Only 1 in 20 photos posted on Facebook gets shared even once, according to data provided by Facebook scientists in a recent collaboration with university scientists. In addition, only 1 in 4,000 gets more than 500 shares per picture.
"In a paper to be presented at the International World Wide Web Conference in Seoul, Korea, the researchers will describe how they accurately predicted, 8 out of 10 times, when a photo cascade would double in shares; that is, if a photo got 10 shares, would it get 20? If it got 500, would it reach 1,000, and so on?" PTI reported.
The project was started by analyzing 150,000 Facebook photos, each of which had been shared at least five times. In order to protect privacy, names and identifiers were removed from the data.
The team included Leskovec, Stanford doctoral student Justin Cheng, Facebook researchers Lada Adamic and P Alex Dow, and Cornell University computer scientist Jon Kleinberg.

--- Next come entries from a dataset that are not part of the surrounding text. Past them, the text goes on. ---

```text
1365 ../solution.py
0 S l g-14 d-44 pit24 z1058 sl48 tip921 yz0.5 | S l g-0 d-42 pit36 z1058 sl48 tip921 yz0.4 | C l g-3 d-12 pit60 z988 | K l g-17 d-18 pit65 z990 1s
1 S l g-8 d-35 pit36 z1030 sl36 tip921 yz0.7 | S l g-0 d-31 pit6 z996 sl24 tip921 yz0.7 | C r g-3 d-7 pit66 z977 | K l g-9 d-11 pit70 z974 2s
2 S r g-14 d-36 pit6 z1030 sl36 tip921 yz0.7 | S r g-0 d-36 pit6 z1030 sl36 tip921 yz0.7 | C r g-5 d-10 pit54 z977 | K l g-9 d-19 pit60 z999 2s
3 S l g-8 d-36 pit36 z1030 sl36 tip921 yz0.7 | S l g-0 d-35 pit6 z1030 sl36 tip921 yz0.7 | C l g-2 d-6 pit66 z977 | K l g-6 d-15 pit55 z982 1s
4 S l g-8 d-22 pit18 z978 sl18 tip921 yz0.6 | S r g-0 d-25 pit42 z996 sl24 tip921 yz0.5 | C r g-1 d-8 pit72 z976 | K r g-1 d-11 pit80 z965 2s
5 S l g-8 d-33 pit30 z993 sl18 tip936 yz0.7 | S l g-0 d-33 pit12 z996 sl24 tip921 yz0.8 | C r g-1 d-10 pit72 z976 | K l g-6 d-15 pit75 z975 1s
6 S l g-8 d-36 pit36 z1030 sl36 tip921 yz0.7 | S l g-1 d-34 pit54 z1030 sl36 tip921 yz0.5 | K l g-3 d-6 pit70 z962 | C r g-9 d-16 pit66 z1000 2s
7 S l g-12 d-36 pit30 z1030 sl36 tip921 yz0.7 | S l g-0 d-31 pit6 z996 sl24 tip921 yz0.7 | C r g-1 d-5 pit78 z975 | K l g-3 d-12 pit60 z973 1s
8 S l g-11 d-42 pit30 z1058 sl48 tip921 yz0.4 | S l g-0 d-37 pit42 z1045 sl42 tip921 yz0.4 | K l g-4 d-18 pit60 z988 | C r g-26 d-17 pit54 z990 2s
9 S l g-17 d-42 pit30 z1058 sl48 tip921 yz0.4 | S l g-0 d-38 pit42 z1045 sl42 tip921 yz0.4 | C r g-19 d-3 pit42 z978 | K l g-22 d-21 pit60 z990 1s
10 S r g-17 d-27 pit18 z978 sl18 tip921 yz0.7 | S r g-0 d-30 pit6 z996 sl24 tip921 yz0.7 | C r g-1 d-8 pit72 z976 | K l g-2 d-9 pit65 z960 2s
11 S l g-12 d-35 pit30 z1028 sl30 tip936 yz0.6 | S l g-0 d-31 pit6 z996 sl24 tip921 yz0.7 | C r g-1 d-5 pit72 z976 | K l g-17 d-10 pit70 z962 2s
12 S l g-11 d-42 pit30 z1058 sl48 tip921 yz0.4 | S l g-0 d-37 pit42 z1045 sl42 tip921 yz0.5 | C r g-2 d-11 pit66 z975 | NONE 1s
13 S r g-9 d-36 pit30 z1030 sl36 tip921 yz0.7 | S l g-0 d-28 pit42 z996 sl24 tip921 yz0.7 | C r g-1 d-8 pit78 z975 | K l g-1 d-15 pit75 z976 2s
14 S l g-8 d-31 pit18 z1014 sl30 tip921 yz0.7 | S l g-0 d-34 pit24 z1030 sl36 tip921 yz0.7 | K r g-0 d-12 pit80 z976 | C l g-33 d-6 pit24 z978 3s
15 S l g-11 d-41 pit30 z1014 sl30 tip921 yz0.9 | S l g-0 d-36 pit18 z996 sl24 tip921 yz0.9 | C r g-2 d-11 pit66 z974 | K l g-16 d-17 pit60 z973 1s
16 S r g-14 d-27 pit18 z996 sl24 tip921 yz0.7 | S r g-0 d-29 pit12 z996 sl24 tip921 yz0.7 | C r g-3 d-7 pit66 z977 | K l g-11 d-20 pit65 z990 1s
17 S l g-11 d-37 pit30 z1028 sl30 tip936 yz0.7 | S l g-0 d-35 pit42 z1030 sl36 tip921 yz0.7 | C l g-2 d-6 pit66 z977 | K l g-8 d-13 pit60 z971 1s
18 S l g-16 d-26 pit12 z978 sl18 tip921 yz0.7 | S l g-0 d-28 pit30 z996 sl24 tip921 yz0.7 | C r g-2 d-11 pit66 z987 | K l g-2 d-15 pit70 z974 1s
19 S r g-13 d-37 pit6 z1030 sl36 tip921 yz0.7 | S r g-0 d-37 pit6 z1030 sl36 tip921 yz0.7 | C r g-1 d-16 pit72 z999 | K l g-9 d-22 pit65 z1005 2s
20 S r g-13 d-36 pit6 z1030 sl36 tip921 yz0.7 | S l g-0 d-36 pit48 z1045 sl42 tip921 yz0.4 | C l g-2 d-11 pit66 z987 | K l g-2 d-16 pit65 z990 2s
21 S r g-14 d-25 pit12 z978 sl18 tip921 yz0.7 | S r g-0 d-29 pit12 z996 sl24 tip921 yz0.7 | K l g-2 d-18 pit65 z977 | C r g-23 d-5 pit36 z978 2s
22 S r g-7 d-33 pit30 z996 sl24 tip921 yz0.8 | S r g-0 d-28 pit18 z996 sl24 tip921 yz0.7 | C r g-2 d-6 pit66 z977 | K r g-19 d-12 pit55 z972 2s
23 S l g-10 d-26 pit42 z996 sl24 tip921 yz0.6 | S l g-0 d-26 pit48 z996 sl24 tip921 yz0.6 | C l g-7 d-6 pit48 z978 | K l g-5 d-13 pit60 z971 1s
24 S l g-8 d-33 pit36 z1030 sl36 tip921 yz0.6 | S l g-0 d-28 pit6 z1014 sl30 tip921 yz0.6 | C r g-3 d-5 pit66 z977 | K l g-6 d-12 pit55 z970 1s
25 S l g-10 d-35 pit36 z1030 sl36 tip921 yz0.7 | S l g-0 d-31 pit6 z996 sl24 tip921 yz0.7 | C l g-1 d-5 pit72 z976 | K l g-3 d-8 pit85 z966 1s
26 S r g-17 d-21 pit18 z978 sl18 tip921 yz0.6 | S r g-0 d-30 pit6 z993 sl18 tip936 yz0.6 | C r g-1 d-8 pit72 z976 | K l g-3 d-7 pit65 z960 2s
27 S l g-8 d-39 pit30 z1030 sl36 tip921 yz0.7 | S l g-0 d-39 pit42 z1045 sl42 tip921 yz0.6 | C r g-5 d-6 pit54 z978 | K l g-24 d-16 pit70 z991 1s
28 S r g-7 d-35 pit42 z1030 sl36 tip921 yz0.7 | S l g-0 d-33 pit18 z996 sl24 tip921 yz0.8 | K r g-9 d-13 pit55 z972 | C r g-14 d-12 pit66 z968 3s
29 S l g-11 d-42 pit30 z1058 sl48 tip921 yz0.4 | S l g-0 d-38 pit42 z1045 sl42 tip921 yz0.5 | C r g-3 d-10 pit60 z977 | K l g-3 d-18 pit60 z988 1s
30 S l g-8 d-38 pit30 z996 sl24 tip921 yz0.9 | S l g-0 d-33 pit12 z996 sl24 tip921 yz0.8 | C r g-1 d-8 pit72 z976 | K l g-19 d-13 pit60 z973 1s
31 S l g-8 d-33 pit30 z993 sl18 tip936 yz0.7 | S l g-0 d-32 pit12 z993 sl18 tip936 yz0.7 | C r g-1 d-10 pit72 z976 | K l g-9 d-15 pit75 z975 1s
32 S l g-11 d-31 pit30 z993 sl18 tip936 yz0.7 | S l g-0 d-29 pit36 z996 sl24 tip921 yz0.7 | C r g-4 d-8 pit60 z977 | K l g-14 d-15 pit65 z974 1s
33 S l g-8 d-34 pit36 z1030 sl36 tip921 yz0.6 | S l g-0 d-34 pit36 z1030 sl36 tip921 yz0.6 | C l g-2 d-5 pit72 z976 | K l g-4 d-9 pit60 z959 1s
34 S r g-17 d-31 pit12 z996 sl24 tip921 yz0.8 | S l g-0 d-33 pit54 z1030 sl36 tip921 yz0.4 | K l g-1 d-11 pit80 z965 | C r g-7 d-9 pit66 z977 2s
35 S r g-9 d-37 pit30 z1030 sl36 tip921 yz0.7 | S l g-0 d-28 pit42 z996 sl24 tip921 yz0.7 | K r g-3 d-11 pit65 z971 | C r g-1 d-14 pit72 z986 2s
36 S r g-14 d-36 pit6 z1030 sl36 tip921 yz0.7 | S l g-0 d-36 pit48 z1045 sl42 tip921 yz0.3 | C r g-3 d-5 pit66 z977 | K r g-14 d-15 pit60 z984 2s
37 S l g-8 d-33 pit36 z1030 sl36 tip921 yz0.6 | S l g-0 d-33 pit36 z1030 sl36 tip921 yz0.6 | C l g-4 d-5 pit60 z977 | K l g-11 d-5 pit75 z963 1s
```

"A preliminary analysis of those photos revealed that, at any given point in a cascade, there was a 50-50 chance that the number of shares would double," PTI reported. "The scientists then looked for variables that might help them predict doubling events more accurately than a coin toss, including the rate and speed at which photos were shared, and the structure of sharing (photos re-posted in multiple networks proved to create stronger cascades)."
PTI added, "After factoring several criteria into their analysis the computer scientists were able to accurately predict doubling events almost 80 per cent of the time."
"Slow, persistent cascades don't really double in size," Leskovec said.